Author: Nam GS, Lee KS, Nam KS.
Journal: Eur J Pharmacol; 2019 Dec 15; 865():172734. PubMed ID: 31614139.
Abstract:
Morin hydrate is an active constituent of Morus alba L, Prunus dulcis, and Cudrania tricuspidata and has been reported to inhibit platelet activation in vivo and in vitro, but no reports have been issued on its regulation of α_IIbβ₃, a platelet-specific integrin and thromboxane A₂ (TXA₂), positive feedback molecule. In this study, we investigated the anti-platelet activity of morin hydrate in collagen- and thrombin-induced human platelets and attempted to identify the mechanism responsible for integrin α_IIbβ₃ activation and TXA₂ generation.
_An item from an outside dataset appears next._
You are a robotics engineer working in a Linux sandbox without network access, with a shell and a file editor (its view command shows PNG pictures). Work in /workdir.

Our results demonstrated that morin hydrate (25-100 μM) inhibited collagen- and thrombin-induced platelet aggregation, granule secretion (P-selectin expression, ATP, and serotonin release), calcium mobilization, TXA₂ production, integrin α_IIbβ₃ activation, and clot retraction. Additionally, morin hydrate attenuated the phosphorylations of phospholipase C_γ2 (PLC_γ2), cytosolic phospholipase A₂ (cPLA₂), phosphoinositide 3-kinase (PI3K), Akt, c-Jun N-terminal kinase (JNK), and extracellular signal-regulated kinase (ERK), and enhanced the phosphorylations of inositol trisphosphate receptor (IP₃ receptor) and cyclic adenosine monophosphate (cAMP) generation. However, it had no effect on the coagulation pathway. Taken together, these observations indicate morin hydrate inhibits platelet-mediated thrombosis by down-regulating TXA₂ production and integrin α_IIbβ₃ activation, and by upregulating cAMP generation, and thus, inhibits clot retraction. These results suggest morin hydrate may have therapeutic potential as a treatment for platelet-activation-related diseases.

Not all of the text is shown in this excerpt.